Is Hollywood Racist?

The question that haunted the American motion-picture industry in the two months leading up to the Academy Awards broadcast was this: Is Hollywood racist? In December, leaked emails revealed how one of Hollywood’s longest-serving studio chiefs, Amy Pascal, and its most prestigious producer, Scott Rudin, had amused each other by cracking jokes about Barack Obama’s favorite movies all being black-themed—in a manner only slightly more elevated than a colloquy about how our first black president must love fried chicken and watermelon.

A few weeks after that, the Oscar nominations were announced—and not a single person of color was nominated in an acting, directing, or writing category. Meanwhile, the year’s most serious film on the subject of race, Selma, received what can only be described as a token nod in the Best Picture category, which, given its lack of support in other categories, effectively meant it had no chance of winning.

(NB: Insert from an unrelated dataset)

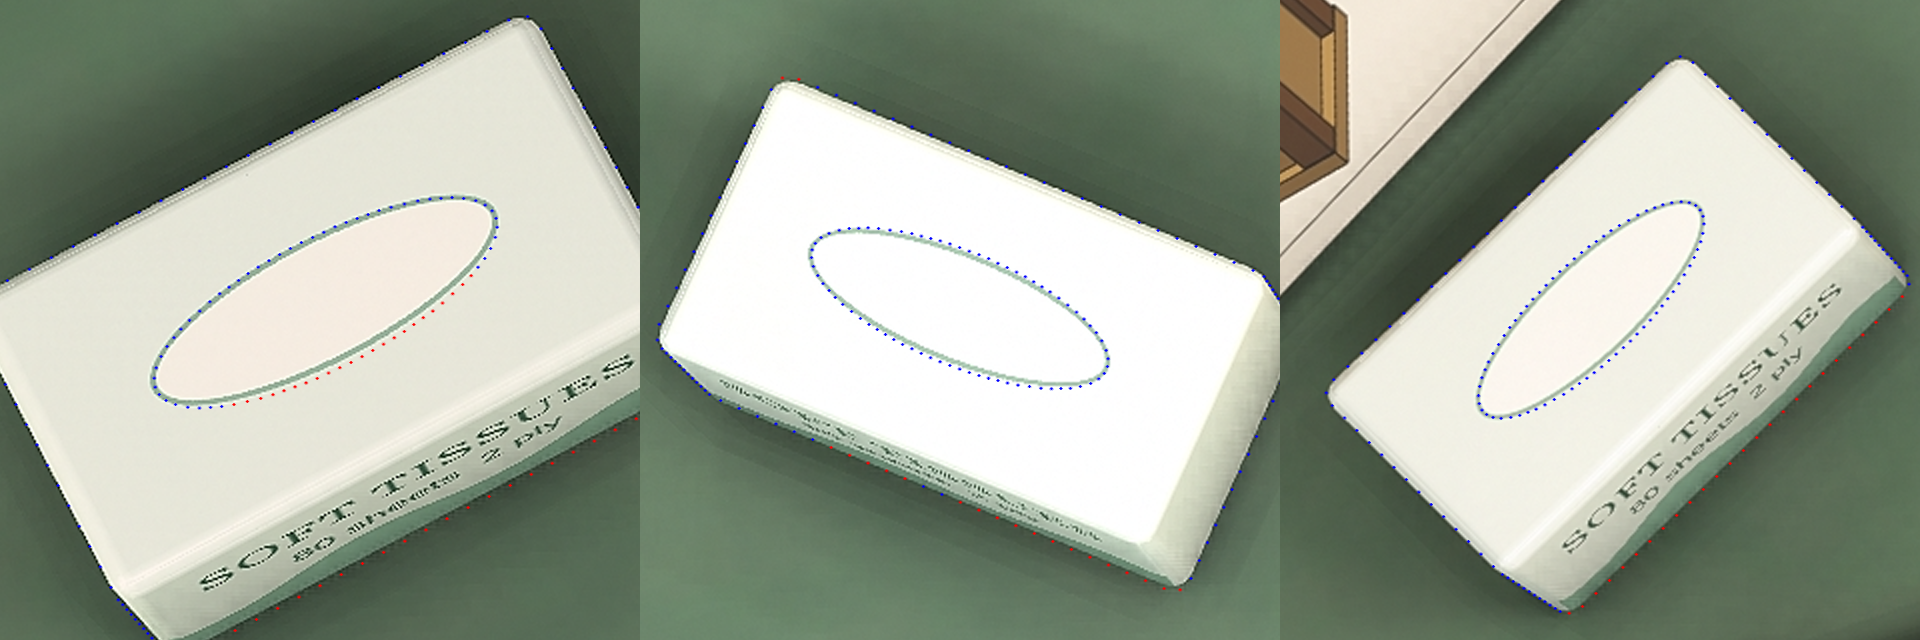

The case appears to be airtight—and ridiculous at the same time. It’s airtight because, well, the head of Sony wrote private racist emails and the 6,000-plus members of the Academy of Motion Picture Arts and Sciences gave the backs of their hands to the cultural contributions of African Americans in the year 2014.

And yet it also seems ridiculous, because only a year earlier the Best Picture Oscar had been bestowed upon 12 Years a Slave, the brilliant and punishing depiction of antebellum perfidy. In the intervening months, America was riven by the protests arising from the deaths of Michael Brown in Missouri and Eric Garner on Staten Island—and all across social media, the world of entertainment spoke as one in its rage and upset at what it perceived to be the monumental injustices done to these unarmed black men.

In any case, how on earth could it be that the epicenter of self-righteous liberal sentiment, the cultural carrier and transmitter of every fashionable idea about the need for radical change to the American body politic over the past half-century, is simply a high-end Denny’s?

Well, here’s the straight answer: It is.

The motion-picture industry is startlingly retrogressive on the subject of race, and its lip service and political support for progressive causes provide unimaginative studio executives and get-along-to-go-along producers with an all-too-comfortable cover. 

It’s not just the culture’s refusal to take account of stories involving race that do not conform to the stock liberal view that’s problematic but also its dogmatic insistence on ghettoizing its subject matter. With the exception of action pictures starring Denzel Washington, Hollywood is incapable of promoting movies featuring African Americans that don’t traffic in contemporary stereotypes—movies like Tyler Perry’s comic melodramas or the blockbuster Think Like a Man, designed and marketed to appeal solely to black audiences.

Indeed, the industry’s attitude toward race is exactly the kind of patronizing head-patting that was on display during the Oscars show itself. The host, Neil Patrick Harris, made a particular point of talking to African-American celebrities in the audience (See! We love black people!), made a joke about how the awards celebrated the “best and the whitest,” and offered his post-performance opinion that the song from Selma was “fan-tastic”! The critic Wesley Morris said of Harris that he dedicated the night to turning actors like Selma’s David Oyelowo “into employees and party tricks—and now a black British person!” Morris said that Harris was using them the way other hosts have used stars like Jack Nicholson and Meryl Streep in years past: “You can see what Harris was after, but his touch just left a stain.”

Harris is not to blame; he was reading from a script. The script for the Oscars is the American motion-picture industry’s attempt at being lovable and anodyne and inoffensive. And its very inoffensiveness was offensive.

Meanwhile, take a look at the small screen. Over the past three years, there have been three breakout broadcast television series—the only breakouts the networks have seen in a decade. Two of them—Scandal and How to Get Away with Murder—are on ABC and are the brainchildren of the African-American writer-producer Shonda Rhimes. Scandal has been ABC’s runaway show for three years. How to Get Away with Murder premiered in the fall of 2014 to ABC’s highest ratings in a decade. The third phenomenon, Empire, is the first network television program in a quarter-century to improve on its ratings every week since its debut in January.

These are all shows with black protagonists. Their plots are melodramatic and crazy. But the key to the shows is that they are not about race. They are not problem plays. Scandal is about politics. How to Get Away with Murder is a trial-attorney show. And Empire is a full-on soap opera (based on, of all things, King Lear) set in the world of hip-hop. The shows appeal to black audiences, of course, but they offer depictions of black people fully active and functioning in government, law, and business.

These three shows are revivifying network television. Meanwhile, the liberal lions of the motion-picture industry are seeing attendance decline and their place at the center of the popular culture entirely usurped while they pat black people on the head and tell them that their nice song about Dr. King’s march on the Edmund Pettus Bridge was just fan-tastic. Give them a hand, folks!

John Podhoretz, editor of Commentary, is The Weekly Standard’s movie critic.